This Is What Bigfoot Really Is — And Here Is the P...

This Is What Bigfoot Really Is — And Here Is the Proof | Cliff Barackman

This Is What Bigfoot Really Is — And Here Is the Proof | Cliff Barackman

https://www.youtube.com/watch?v=dr-jwXSkcVo

The Patterson-Gimlin film of 1967 is often dismissed as a masterpiece of costume design, but the true evidence for the existence of a large, undocumented primate isn’t found in the grainy celluloid. It is found in the dirt.

The Mid-Tarsal Break: Anatomy of the Impossible

In 1967, no one in the special effects industry or the scientific community was discussing “mid-foot flexibility” in bipedal primates. Human feet are unique among primates because they are rigid bridges; our arches act as stiff levers for efficient walking. Great apes—gorillas, chimpanzees, and orangutans—retain a mid-tarsal break, a joint that allows the foot to bend and fold.
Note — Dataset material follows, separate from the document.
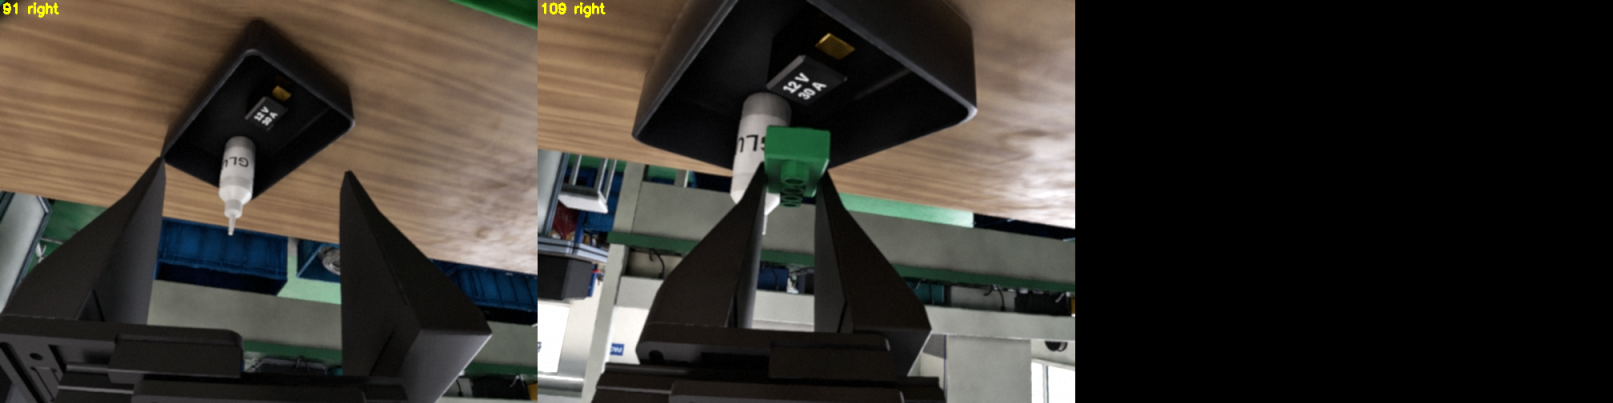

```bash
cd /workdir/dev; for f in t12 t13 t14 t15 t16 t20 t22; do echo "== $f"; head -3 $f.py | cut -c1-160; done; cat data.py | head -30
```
The footprint casts recovered by Bob Titmas at the Patterson-Gimlin site contain a “mid-tarsal pressure ridge.” This is a mound of soil pushed up as the foot flexes upward during the push-off phase of a stride. A rigid wooden fake or a rubber boot cannot produce this. It requires a functioning biological joint that responds to the ground in real-time.

The Forensic Seal of Lyall Laverty

Evidence is only as good as its chain of custody. Critics often suggest that researchers “enhanced” the footprints before casting them in plaster. However, three days after the 1967 encounter, a timber cruiser named Lyall Laverty stumbled onto the site by accident. He photographed the tracks before any Bigfoot researcher touched them.

When those photographs are compared to the later plaster casts, the anatomical details—including the mid-tarsal pressure ridges—match perfectly. Laverty’s photos act as a forensic seal, proving the impressions were left by the creature, not by human hands wielding trowels.

Biomechanics vs. Fabrication

A hallmark of a hoax is uniformity. If you strap a carved wooden foot to your boots and walk, every step will be a carbon copy of the last. A living foot, however, exhibits forefoot consistency and heel variation.

Analysis by Dr. Jeff Meldrum of Idaho State University shows that in the Titmas casts:

The forefoot (the part bearing the most weight during push-off) remains identical in size across all ten casts.

The heel impressions vary wildly in depth, pitch, and elongation, depending on how the foot struck the soil.

This is exactly what biomechanics predicts for a living animal. A hoaxer would have to engineer a prosthetic that perfectly replicates this complex interaction with variable soil density—a feat that was technologically and scientifically impossible in the 1960s.

The Blue Mountains and the Home Range Pattern

The most devastating blow to the hoax hypothesis came decades later and hundreds of miles away. In the Blue Mountains of Washington, Dr. Meldrum and researcher Paul Freeman recovered trackways that displayed the exact same anatomical signature as the 1967 California prints.

The “Mill Creek” casts from 1991 and Meldrum’s 1996 casts show a nearly perfect congruency in the forefoot dimensions. They display the same mid-tarsal break and the same biological variation in toe-splay. This suggests a recurring individual maintaining a home range—a behavioral pattern common to all large mammals like elk or bears.

For this to be a hoax, multiple independent actors across three decades and two states would have had to coordinate a conspiracy using biomechanical data that hadn’t even been published yet. The simpler explanation is the biological one: the ground recorded the passage of a living creature that science has yet to officially acknowledge.